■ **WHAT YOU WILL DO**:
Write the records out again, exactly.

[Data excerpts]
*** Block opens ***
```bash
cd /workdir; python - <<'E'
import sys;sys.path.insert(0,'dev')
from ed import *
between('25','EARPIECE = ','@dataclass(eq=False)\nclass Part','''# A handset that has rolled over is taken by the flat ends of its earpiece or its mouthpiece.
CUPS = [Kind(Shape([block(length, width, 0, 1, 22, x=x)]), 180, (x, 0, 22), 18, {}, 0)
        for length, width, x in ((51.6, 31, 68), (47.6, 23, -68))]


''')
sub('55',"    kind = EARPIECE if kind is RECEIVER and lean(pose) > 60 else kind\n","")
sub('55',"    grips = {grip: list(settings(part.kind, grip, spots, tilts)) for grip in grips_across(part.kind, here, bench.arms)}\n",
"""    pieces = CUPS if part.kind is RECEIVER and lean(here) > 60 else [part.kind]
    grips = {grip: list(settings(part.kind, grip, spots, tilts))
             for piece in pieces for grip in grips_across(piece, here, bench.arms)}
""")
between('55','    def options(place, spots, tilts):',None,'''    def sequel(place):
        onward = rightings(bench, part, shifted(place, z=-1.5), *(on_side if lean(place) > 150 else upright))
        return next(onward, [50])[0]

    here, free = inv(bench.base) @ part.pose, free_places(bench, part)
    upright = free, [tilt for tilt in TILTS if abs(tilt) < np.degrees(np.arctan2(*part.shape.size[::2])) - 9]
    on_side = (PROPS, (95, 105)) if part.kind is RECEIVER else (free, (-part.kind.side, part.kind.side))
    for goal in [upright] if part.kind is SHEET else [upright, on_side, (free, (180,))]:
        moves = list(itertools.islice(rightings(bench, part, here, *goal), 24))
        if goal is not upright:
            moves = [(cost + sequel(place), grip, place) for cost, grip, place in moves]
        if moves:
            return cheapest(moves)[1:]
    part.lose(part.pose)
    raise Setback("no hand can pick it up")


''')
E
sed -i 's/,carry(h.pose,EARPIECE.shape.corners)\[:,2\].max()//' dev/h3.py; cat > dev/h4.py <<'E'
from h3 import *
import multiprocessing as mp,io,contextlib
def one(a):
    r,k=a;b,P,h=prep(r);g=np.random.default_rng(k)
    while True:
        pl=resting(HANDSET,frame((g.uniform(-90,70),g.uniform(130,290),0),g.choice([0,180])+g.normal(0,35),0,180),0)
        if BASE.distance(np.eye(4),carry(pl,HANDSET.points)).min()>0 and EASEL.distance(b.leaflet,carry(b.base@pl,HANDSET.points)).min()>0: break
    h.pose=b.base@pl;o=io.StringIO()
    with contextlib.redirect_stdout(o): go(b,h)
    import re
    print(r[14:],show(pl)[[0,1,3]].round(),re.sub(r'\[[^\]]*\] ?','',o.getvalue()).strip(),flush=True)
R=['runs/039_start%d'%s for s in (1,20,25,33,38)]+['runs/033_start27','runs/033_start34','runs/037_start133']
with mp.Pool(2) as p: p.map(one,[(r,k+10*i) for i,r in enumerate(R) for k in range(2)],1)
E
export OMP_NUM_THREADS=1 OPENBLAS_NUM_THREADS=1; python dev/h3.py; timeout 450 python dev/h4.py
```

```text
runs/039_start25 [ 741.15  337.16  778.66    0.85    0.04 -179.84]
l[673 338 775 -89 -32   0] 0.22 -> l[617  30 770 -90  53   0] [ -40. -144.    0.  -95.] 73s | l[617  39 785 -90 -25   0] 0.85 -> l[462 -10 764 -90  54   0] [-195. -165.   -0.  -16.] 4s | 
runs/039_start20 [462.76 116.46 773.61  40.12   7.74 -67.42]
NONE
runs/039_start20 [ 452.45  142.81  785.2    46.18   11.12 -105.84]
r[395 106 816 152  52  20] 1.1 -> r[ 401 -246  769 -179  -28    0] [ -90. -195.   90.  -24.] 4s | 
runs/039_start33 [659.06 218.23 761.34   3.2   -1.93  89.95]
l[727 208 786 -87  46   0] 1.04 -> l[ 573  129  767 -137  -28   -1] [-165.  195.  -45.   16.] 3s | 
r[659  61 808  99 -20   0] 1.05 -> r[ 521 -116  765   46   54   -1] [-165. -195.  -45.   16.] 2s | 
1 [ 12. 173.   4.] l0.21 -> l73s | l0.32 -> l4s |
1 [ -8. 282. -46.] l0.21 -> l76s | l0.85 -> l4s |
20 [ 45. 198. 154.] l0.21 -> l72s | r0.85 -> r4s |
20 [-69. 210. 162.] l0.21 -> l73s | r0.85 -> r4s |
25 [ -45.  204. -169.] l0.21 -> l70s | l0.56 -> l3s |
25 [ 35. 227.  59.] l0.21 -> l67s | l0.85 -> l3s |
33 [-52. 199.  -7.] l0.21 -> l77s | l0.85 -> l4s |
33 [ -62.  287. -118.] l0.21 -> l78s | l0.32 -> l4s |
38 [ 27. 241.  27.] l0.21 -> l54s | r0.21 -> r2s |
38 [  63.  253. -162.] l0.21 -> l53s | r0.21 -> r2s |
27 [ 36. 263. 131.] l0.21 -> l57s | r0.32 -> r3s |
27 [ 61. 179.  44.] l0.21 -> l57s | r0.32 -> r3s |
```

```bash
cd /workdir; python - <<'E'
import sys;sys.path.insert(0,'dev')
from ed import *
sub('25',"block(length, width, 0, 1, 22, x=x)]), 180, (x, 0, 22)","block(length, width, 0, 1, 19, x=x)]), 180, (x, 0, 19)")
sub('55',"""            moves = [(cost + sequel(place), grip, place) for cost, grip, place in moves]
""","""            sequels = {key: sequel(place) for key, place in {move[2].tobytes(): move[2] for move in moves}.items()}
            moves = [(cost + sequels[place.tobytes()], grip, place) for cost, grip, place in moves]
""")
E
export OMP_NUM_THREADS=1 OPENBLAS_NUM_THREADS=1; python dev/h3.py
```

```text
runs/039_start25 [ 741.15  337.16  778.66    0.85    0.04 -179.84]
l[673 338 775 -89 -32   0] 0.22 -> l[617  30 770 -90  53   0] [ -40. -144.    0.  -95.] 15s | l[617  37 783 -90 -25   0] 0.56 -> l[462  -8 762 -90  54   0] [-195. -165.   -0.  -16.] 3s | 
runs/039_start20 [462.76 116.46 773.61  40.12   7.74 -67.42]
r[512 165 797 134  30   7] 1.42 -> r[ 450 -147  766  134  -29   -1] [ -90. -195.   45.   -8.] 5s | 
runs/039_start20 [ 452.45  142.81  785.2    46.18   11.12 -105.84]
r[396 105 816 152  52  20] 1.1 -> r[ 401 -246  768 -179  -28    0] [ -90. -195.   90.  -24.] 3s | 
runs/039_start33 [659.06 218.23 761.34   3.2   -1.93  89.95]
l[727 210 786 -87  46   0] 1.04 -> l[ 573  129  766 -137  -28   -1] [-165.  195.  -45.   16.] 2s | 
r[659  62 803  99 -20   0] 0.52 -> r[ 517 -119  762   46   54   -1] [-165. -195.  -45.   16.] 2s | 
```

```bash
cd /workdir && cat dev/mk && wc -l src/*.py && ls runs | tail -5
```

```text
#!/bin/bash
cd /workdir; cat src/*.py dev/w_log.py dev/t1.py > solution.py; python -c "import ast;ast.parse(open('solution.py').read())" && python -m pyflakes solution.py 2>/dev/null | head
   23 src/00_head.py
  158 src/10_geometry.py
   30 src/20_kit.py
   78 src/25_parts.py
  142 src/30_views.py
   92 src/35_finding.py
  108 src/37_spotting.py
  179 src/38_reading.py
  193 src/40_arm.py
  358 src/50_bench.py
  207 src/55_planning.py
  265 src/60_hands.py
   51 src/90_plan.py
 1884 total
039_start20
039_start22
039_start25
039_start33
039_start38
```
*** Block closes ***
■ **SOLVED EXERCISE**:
```bash
cd /workdir; python - <<'E'
import sys;sys.path.insert(0,'dev')
from ed import *
between('25','EARPIECE = ','@dataclass(eq=False)\nclass Part','''# A handset that has rolled over is taken by the flat ends of its earpiece or its mouthpiece.
CUPS = [Kind(Shape([block(length, width, 0, 1, 22, x=x)]), 180, (x, 0, 22), 18, {}, 0)
        for length, width, x in ((51.6, 31, 68), (47.6, 23, -68))]


''')
sub('55',"    kind = EARPIECE if kind is RECEIVER and lean(pose) > 60 else kind\n","")
sub('55',"    grips = {grip: list(settings(part.kind, grip, spots, tilts)) for grip in grips_across(part.kind, here, bench.arms)}\n",
"""    pieces = CUPS if part.kind is RECEIVER and lean(here) > 60 else [part.kind]
    grips = {grip: list(settings(part.kind, grip, spots, tilts))
             for piece in pieces for grip in grips_across(piece, here, bench.arms)}
""")
between('55','    def options(place, spots, tilts):',None,'''    def sequel(place):
        onward = rightings(bench, part, shifted(place, z=-1.5), *(on_side if lean(place) > 150 else upright))
        return next(onward, [50])[0]

    here, free = inv(bench.base) @ part.pose, free_places(bench, part)
    upright = free, [tilt for tilt in TILTS if abs(tilt) < np.degrees(np.arctan2(*part.shape.size[::2])) - 9]
    on_side = (PROPS, (95, 105)) if part.kind is RECEIVER else (free, (-part.kind.side, part.kind.side))
    for goal in [upright] if part.kind is SHEET else [upright, on_side, (free, (180,))]:
        moves = list(itertools.islice(rightings(bench, part, here, *goal), 24))
        if goal is not upright:
            moves = [(cost + sequel(place), grip, place) for cost, grip, place in moves]
        if moves:
            return cheapest(moves)[1:]
    part.lose(part.pose)
    raise Setback("no hand can pick it up")


''')
E
sed -i 's/,carry(h.pose,EARPIECE.shape.corners)\[:,2\].max()//' dev/h3.py; cat > dev/h4.py <<'E'
from h3 import *
import multiprocessing as mp,io,contextlib
def one(a):
    r,k=a;b,P,h=prep(r);g=np.random.default_rng(k)
    while True:
        pl=resting(HANDSET,frame((g.uniform(-90,70),g.uniform(130,290),0),g.choice([0,180])+g.normal(0,35),0,180),0)
        if BASE.distance(np.eye(4),carry(pl,HANDSET.points)).min()>0 and EASEL.distance(b.leaflet,carry(b.base@pl,HANDSET.points)).min()>0: break
    h.pose=b.base@pl;o=io.StringIO()
    with contextlib.redirect_stdout(o): go(b,h)
    import re
    print(r[14:],show(pl)[[0,1,3]].round(),re.sub(r'\[[^\]]*\] ?','',o.getvalue()).strip(),flush=True)
R=['runs/039_start%d'%s for s in (1,20,25,33,38)]+['runs/033_start27','runs/033_start34','runs/037_start133']
with mp.Pool(2) as p: p.map(one,[(r,k+10*i) for i,r in enumerate(R) for k in range(2)],1)
E
export OMP_NUM_THREADS=1 OPENBLAS_NUM_THREADS=1; python dev/h3.py; timeout 450 python dev/h4.py
```

```text
runs/039_start25 [ 741.15  337.16  778.66    0.85    0.04 -179.84]
l[673 338 775 -89 -32   0] 0.22 -> l[617  30 770 -90  53   0] [ -40. -144.    0.  -95.] 73s | l[617  39 785 -90 -25   0] 0.85 -> l[462 -10 764 -90  54   0] [-195. -165.   -0.  -16.] 4s | 
runs/039_start20 [462.76 116.46 773.61  40.12   7.74 -67.42]
NONE
runs/039_start20 [ 452.45  142.81  785.2    46.18   11.12 -105.84]
r[395 106 816 152  52  20] 1.1 -> r[ 401 -246  769 -179  -28    0] [ -90. -195.   90.  -24.] 4s | 
runs/039_start33 [659.06 218.23 761.34   3.2   -1.93  89.95]
l[727 208 786 -87  46   0] 1.04 -> l[ 573  129  767 -137  -28   -1] [-165.  195.  -45.   16.] 3s | 
r[659  61 808  99 -20   0] 1.05 -> r[ 521 -116  765   46   54   -1] [-165. -195.  -45.   16.] 2s | 
1 [ 12. 173.   4.] l0.21 -> l73s | l0.32 -> l4s |
1 [ -8. 282. -46.] l0.21 -> l76s | l0.85 -> l4s |
20 [ 45. 198. 154.] l0.21 -> l72s | r0.85 -> r4s |
20 [-69. 210. 162.] l0.21 -> l73s | r0.85 -> r4s |
25 [ -45.  204. -169.] l0.21 -> l70s | l0.56 -> l3s |
25 [ 35. 227.  59.] l0.21 -> l67s | l0.85 -> l3s |
33 [-52. 199.  -7.] l0.21 -> l77s | l0.85 -> l4s |
33 [ -62.  287. -118.] l0.21 -> l78s | l0.32 -> l4s |
38 [ 27. 241.  27.] l0.21 -> l54s | r0.21 -> r2s |
38 [  63.  253. -162.] l0.21 -> l53s | r0.21 -> r2s |
27 [ 36. 263. 131.] l0.21 -> l57s | r0.32 -> r3s |
27 [ 61. 179.  44.] l0.21 -> l57s | r0.32 -> r3s |
```

```bash
cd /workdir; python - <<'E'
import sys;sys.path.insert(0,'dev')
from ed import *
sub('25',"block(length, width, 0, 1, 22, x=x)]), 180, (x, 0, 22)","block(length, width, 0, 1, 19, x=x)]), 180, (x, 0, 19)")
sub('55',"""            moves = [(cost + sequel(place), grip, place) for cost, grip, place in moves]
""","""            sequels = {key: sequel(place) for key, place in {move[2].tobytes(): move[2] for move in moves}.items()}
            moves = [(cost + sequels[place.tobytes()], grip, place) for cost, grip, place in moves]
""")
E
export OMP_NUM_THREADS=1 OPENBLAS_NUM_THREADS=1; python dev/h3.py
```

```text
runs/039_start25 [ 741.15  337.16  778.66    0.85    0.04 -179.84]
l[673 338 775 -89 -32   0] 0.22 -> l[617  30 770 -90  53   0] [ -40. -144.    0.  -95.] 15s | l[617  37 783 -90 -25   0] 0.56 -> l[462  -8 762 -90  54   0] [-195. -165.   -0.  -16.] 3s | 
runs/039_start20 [462.76 116.46 773.61  40.12   7.74 -67.42]
r[512 165 797 134  30   7] 1.42 -> r[ 450 -147  766  134  -29   -1] [ -90. -195.   45.   -8.] 5s | 
runs/039_start20 [ 452.45  142.81  785.2    46.18   11.12 -105.84]
r[396 105 816 152  52  20] 1.1 -> r[ 401 -246  768 -179  -28    0] [ -90. -195.   90.  -24.] 3s | 
runs/039_start33 [659.06 218.23 761.34   3.2   -1.93  89.95]
l[727 210 786 -87  46   0] 1.04 -> l[ 573  129  766 -137  -28   -1] [-165.  195.  -45.   16.] 2s | 
r[659  62 803  99 -20   0] 0.52 -> r[ 517 -119  762   46   54   -1] [-165. -195.  -45.   16.] 2s | 
```

```bash
cd /workdir && cat dev/mk && wc -l src/*.py && ls runs | tail -5
```

```text
#!/bin/bash
cd /workdir; cat src/*.py dev/w_log.py dev/t1.py > solution.py; python -c "import ast;ast.parse(open('solution.py').read())" && python -m pyflakes solution.py 2>/dev/null | head
   23 src/00_head.py
  158 src/10_geometry.py
   30 src/20_kit.py
   78 src/25_parts.py
  142 src/30_views.py
   92 src/35_finding.py
  108 src/37_spotting.py
  179 src/38_reading.py
  193 src/40_arm.py
  358 src/50_bench.py
  207 src/55_planning.py
  265 src/60_hands.py
   51 src/90_plan.py
 1884 total
039_start20
039_start22
039_start25
039_start33
039_start38
```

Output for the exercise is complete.